Christopher Woojin Yoo

Personal information
- Born: December 19, 2006 (age 19) Fremont, California, U.S.

Chess career
- Country: United States
- Title: Grandmaster (2022)
- FIDE rating: 2605 (August 2026)
- Peak rating: 2616 (August 2024)

= Christopher Yoo (chess player) =

American chess grandmaster (born 2006)

Christopher Woojin Yoo (born December 19, 2006) is an American chess grandmaster. He became the youngest International Master in American history in February 2019, until being surpassed by Abhimanyu Mishra later in 2019.

==Career==
In April 2018, Yoo earned clear first place in the Charlotte Chess Center's Spring 2018 IM Norm Invitational held in Charlotte, North Carolina with a score of 6.0/9.

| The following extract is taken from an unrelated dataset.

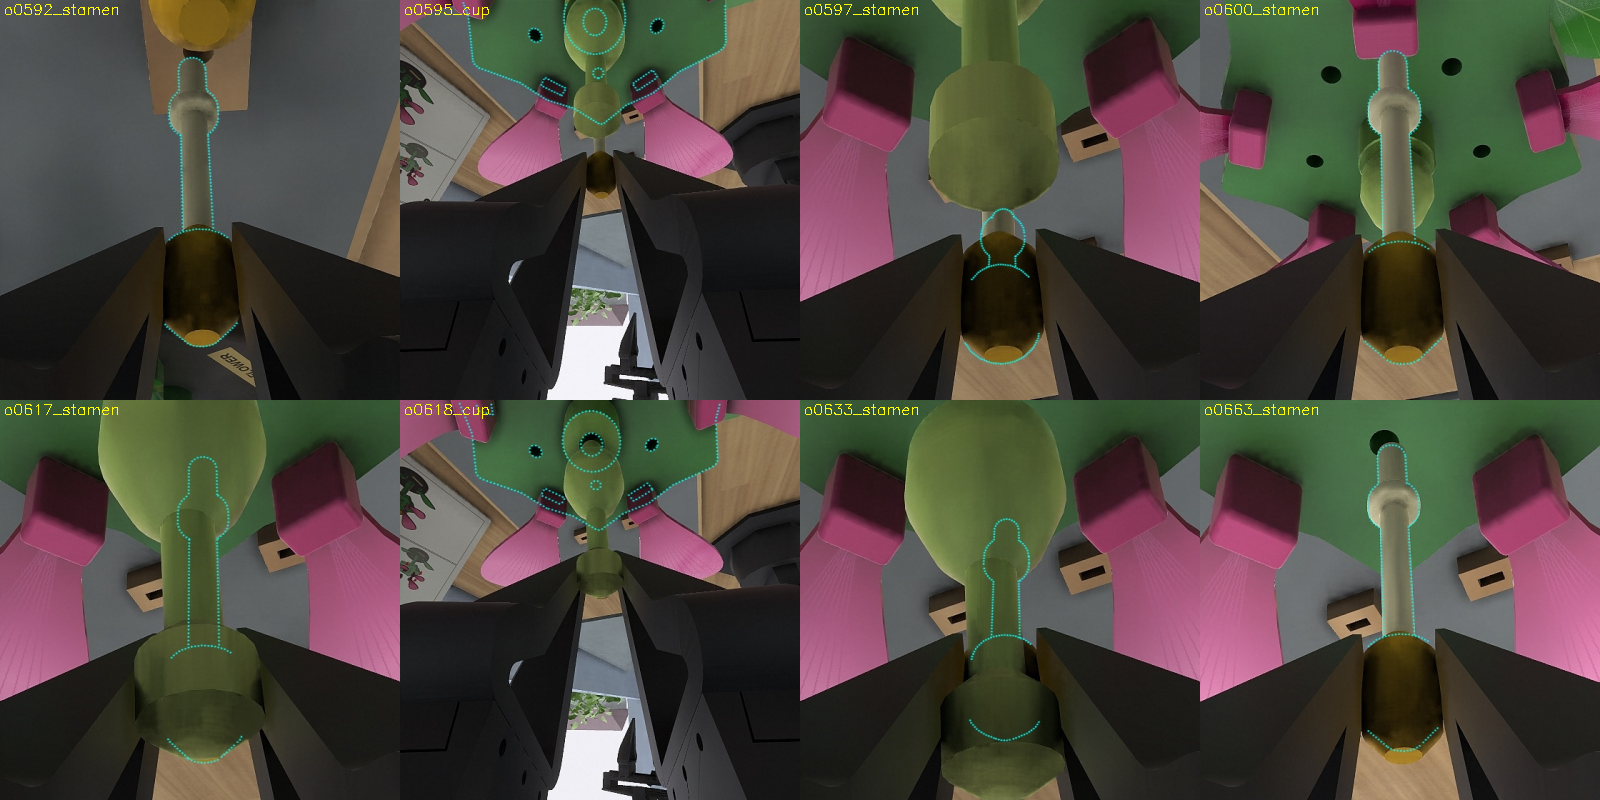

In September 2020, Yoo won the 2020 US Cadet (U16) Championship, held online.

In May 2021, Yoo tied for first place with GM Peter Prohaszka in the Memorial Day 2021 CCCSA GM Norm Invitational tournament with a performance rating of 2600, earning his first GM norm.

In September 2021, Yoo won the Labor Day 2021 CCCSA GM Norm Invitational tournament with a performance rating of 2620, earning his second GM norm.

In November 2021, Yoo tied for 3rd place at the U.S. Masters with a performance rating of 2604, earning his third GM norm.

On December 12, 2021, Yoo achieved a live FIDE rating of 2500.2 after round 5 of the Marshall Chess Club Championship, fulfilling the final requirement for the Grandmaster title.

In December 2021, Yoo tied for 1st place at the 2021 Charlotte Open alongside GMs Titas Stremavičius, Cemil Can Ali Marandi, Tanguy Ringoir, Robby Kevlishvili, and Akshat Chandra with a performance rating of 2603, earning a fourth GM norm.

In July 2022, Yoo won the US Junior Chess Championship with 7/9, a point ahead of the field.

In October 2022, Yoo defeated GM Wesley So with the black pieces in the second round of the US Chess Championship in an over 200 point upset.

In November 2022, Yoo tied for 1st place at the 2022 U.S. Masters with a performance rating of 2653, and claimed the championship title after winning a blitz playoff against GM Alejandro Ramirez by a score of 2-0.

==Disqualification and suspensions==

In October 2024, Yoo was disqualified from the 2024 U.S. Championship due to code of conduct violations. After losing to Fabiano Caruana in round five, he punched a female videographer from behind while leaving. Prior to being disqualified, he had a score of 1.5/5. His tournament results were annulled. He was banned from the hosting venue, the St. Louis Chess Club, and was charged with fourth-degree assault and taken into custody. His membership was also suspended by US Chess for one year, with an additional five years of probation until November 14, 2030. Yoo later publicly apologized for the incident and said he lost his temper after the loss.

In May 2025, Yoo was suspended by FIDE for 60 days pending an investigation into new allegations of harassment. The complainant later came forward and publicly alleged that Yoo had harassed her multiple times at the 2024 Grenke Chess Festival and followed her to her hotel room, where he attempted to gain entry by claiming to be from room service.

In August 2025, Yoo was found guilty by FIDE of multiple violations, including harassment, psychological abuse, and inappropriate conduct toward a female player. He was handed an 18-month suspension from FIDE-rated events, of which twelve months of the ban are suspended, and six months to be served immediately. Any further breach during that time would trigger the full ban.